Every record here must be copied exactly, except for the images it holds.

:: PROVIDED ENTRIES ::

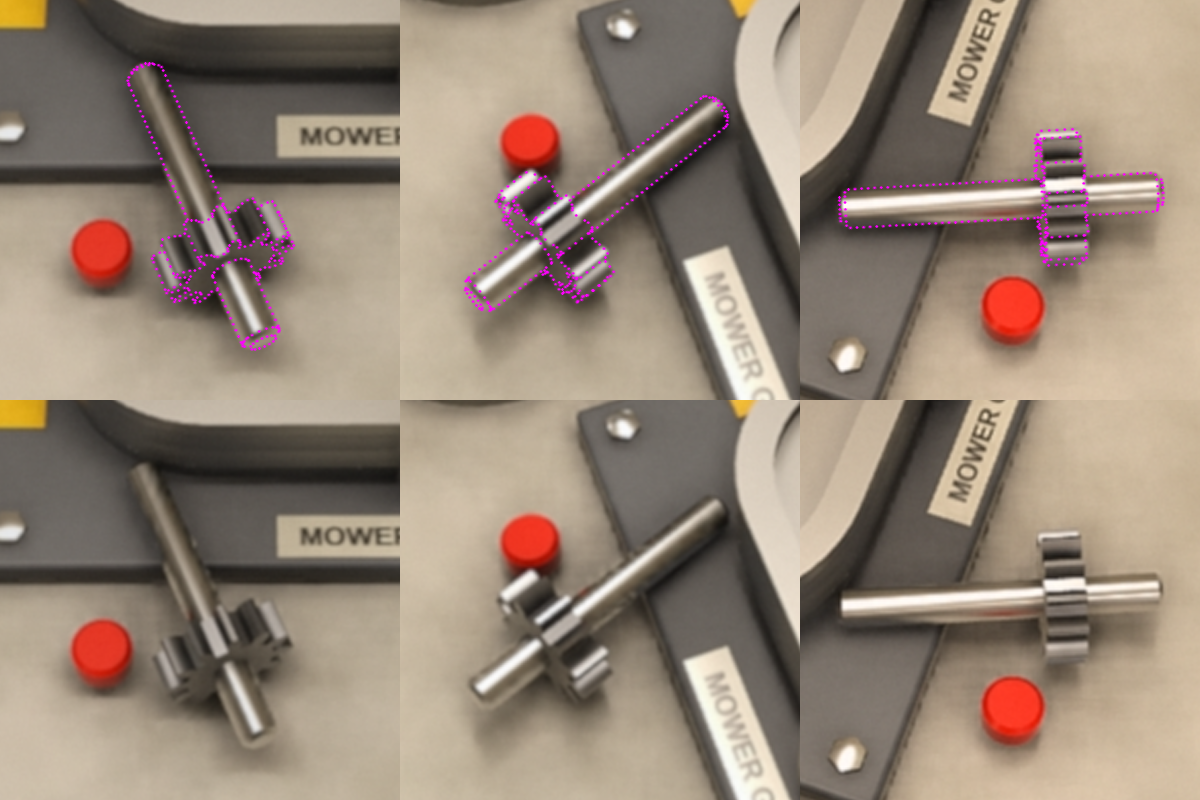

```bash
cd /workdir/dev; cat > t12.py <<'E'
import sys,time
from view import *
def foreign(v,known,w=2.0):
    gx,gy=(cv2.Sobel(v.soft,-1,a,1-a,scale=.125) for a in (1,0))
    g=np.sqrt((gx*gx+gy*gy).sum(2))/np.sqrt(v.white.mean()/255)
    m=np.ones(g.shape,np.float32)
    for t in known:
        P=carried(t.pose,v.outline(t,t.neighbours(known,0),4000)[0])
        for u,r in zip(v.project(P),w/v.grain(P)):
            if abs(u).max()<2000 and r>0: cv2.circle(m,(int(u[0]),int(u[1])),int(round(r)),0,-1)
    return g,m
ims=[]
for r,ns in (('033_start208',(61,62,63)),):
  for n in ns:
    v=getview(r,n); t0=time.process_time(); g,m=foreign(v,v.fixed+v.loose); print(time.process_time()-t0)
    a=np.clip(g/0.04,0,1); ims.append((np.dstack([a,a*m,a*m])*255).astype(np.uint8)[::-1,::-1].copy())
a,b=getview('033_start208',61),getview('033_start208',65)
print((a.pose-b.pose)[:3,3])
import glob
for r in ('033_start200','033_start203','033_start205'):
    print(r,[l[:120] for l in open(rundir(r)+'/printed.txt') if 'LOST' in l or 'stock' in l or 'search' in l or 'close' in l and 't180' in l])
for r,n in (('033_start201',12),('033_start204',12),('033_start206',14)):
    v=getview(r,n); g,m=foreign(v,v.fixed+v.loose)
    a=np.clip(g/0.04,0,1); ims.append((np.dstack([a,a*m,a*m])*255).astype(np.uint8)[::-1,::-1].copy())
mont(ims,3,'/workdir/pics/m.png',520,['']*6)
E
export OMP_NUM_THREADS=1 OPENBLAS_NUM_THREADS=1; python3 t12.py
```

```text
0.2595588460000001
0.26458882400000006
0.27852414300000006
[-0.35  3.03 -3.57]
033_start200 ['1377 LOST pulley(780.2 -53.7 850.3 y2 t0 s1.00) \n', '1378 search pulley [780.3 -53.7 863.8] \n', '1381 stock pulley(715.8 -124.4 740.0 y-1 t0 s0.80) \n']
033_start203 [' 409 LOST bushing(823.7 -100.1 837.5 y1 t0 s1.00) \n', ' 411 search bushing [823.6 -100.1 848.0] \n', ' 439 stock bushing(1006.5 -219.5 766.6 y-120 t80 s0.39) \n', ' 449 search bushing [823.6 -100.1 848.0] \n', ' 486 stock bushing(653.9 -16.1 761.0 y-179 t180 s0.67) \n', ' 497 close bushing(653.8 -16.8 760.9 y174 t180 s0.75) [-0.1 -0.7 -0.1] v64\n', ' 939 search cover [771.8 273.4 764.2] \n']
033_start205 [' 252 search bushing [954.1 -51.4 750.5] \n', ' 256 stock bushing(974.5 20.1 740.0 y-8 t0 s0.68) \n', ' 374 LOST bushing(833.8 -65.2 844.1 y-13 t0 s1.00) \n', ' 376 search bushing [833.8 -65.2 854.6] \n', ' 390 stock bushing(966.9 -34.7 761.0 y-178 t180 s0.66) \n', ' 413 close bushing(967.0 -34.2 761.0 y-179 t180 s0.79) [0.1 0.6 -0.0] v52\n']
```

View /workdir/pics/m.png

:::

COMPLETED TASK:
```bash
cd /workdir/dev; cat > t12.py <<'E'
import sys,time
from view import *
def foreign(v,known,w=2.0):
    gx,gy=(cv2.Sobel(v.soft,-1,a,1-a,scale=.125) for a in (1,0))
    g=np.sqrt((gx*gx+gy*gy).sum(2))/np.sqrt(v.white.mean()/255)
    m=np.ones(g.shape,np.float32)
    for t in known:
        P=carried(t.pose,v.outline(t,t.neighbours(known,0),4000)[0])
        for u,r in zip(v.project(P),w/v.grain(P)):
            if abs(u).max()<2000 and r>0: cv2.circle(m,(int(u[0]),int(u[1])),int(round(r)),0,-1)
    return g,m
ims=[]
for r,ns in (('033_start208',(61,62,63)),):
  for n in ns:
    v=getview(r,n); t0=time.process_time(); g,m=foreign(v,v.fixed+v.loose); print(time.process_time()-t0)
    a=np.clip(g/0.04,0,1); ims.append((np.dstack([a,a*m,a*m])*255).astype(np.uint8)[::-1,::-1].copy())
a,b=getview('033_start208',61),getview('033_start208',65)
print((a.pose-b.pose)[:3,3])
import glob
for r in ('033_start200','033_start203','033_start205'):
    print(r,[l[:120] for l in open(rundir(r)+'/printed.txt') if 'LOST' in l or 'stock' in l or 'search' in l or 'close' in l and 't180' in l])
for r,n in (('033_start201',12),('033_start204',12),('033_start206',14)):
    v=getview(r,n); g,m=foreign(v,v.fixed+v.loose)
    a=np.clip(g/0.04,0,1); ims.append((np.dstack([a,a*m,a*m])*255).astype(np.uint8)[::-1,::-1].copy())
mont(ims,3,'/workdir/pics/m.png',520,['']*6)
E
export OMP_NUM_THREADS=1 OPENBLAS_NUM_THREADS=1; python3 t12.py
```

```text
0.2595588460000001
0.26458882400000006
0.27852414300000006
[-0.35  3.03 -3.57]
033_start200 ['1377 LOST pulley(780.2 -53.7 850.3 y2 t0 s1.00) \n', '1378 search pulley [780.3 -53.7 863.8] \n', '1381 stock pulley(715.8 -124.4 740.0 y-1 t0 s0.80) \n']
033_start203 [' 409 LOST bushing(823.7 -100.1 837.5 y1 t0 s1.00) \n', ' 411 search bushing [823.6 -100.1 848.0] \n', ' 439 stock bushing(1006.5 -219.5 766.6 y-120 t80 s0.39) \n', ' 449 search bushing [823.6 -100.1 848.0] \n', ' 486 stock bushing(653.9 -16.1 761.0 y-179 t180 s0.67) \n', ' 497 close bushing(653.8 -16.8 760.9 y174 t180 s0.75) [-0.1 -0.7 -0.1] v64\n', ' 939 search cover [771.8 273.4 764.2] \n']
033_start205 [' 252 search bushing [954.1 -51.4 750.5] \n', ' 256 stock bushing(974.5 20.1 740.0 y-8 t0 s0.68) \n', ' 374 LOST bushing(833.8 -65.2 844.1 y-13 t0 s1.00) \n', ' 376 search bushing [833.8 -65.2 854.6] \n', ' 390 stock bushing(966.9 -34.7 761.0 y-178 t180 s0.66) \n', ' 413 close bushing(967.0 -34.2 761.0 y-179 t180 s0.79) [0.1 0.6 -0.0] v52\n']
```

View /workdir/pics/m.png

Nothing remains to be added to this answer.